Resenha: Minha Vida Agora

Resenha: Minha Vida Agora

O que falar desse livro, que começou me contrariando e terminou me arrebatando? A resenha de Minha Vida Agora que trago hoje me deixa com uma sensação de dever cumprido e de ter mais um ótimo livro na prateleira.

Sinopse: Uma garota nova-iorquina de 15 anos desembarca na Inglaterra, enquanto uma nova grande guerra está prestes a começar, para passar uma temporada com a tia e quatro excêntricos primos totalmente desconhecidos. Na imensa casa de campo, longe da agitação de Manhattan e dos conflitos com a nova madrasta, grávida do bebê que pode lhe tirar o pouco que lhe resta do pai, Daisy descobrirá o amor, o desejo, a liberdade de um cotidiano sem adultos e o valor da amizade verdadeira.

Minha Vida Agora conta a história de Daisy (na real, seu nome é Elizabeth, mas ela não gosta disso), uma nova-iorquina problema de 15 anos que é despachada pelo pai e pela madrasta para morar com a tia e os 4 primos que nunca conheceu em uma fazenda no interior da Inglaterra.

Daisy odeia a ideia, mas não tem muito que possa fazer sobre isso. Ela se contenta com a ideia de que vai finalmente conhecer alguém que possa lhe contar algo sobre sua mãe, que morreu ao dar a luz, e também com o fato de que vai estar longe da Madrasta Cruel e do bebê que ela está carregando.

Eu não recebo crédito suficiente na vida pelas coisas que eu consigo não dizer.
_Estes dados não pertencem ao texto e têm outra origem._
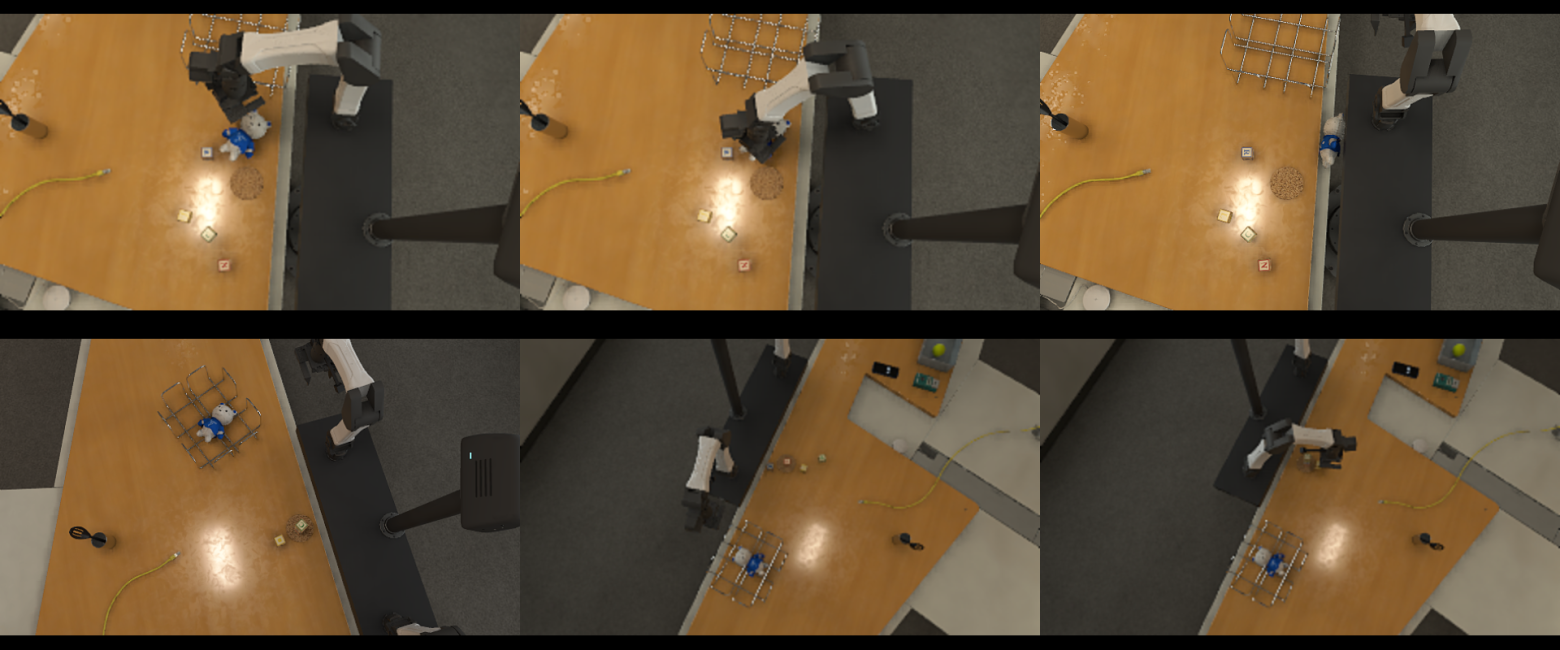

Quando chega no aeroporto Daisy já percebe que algumas coisas estão diferentes, com a segurança quadruplicada e murmúrios de guerra pelas ruas. Lá ela é conduzida por Edmond, seu primo de 14 anos, em um velho jipe até a fazenda da família, onde ela conhece seus outros primos: Isaac, o gêmeo de Edmond; Osbert, o primo mais velho, e Piper, a prima de 9 anos. Além de sua tia Penn, uma mulher sempre ocupada.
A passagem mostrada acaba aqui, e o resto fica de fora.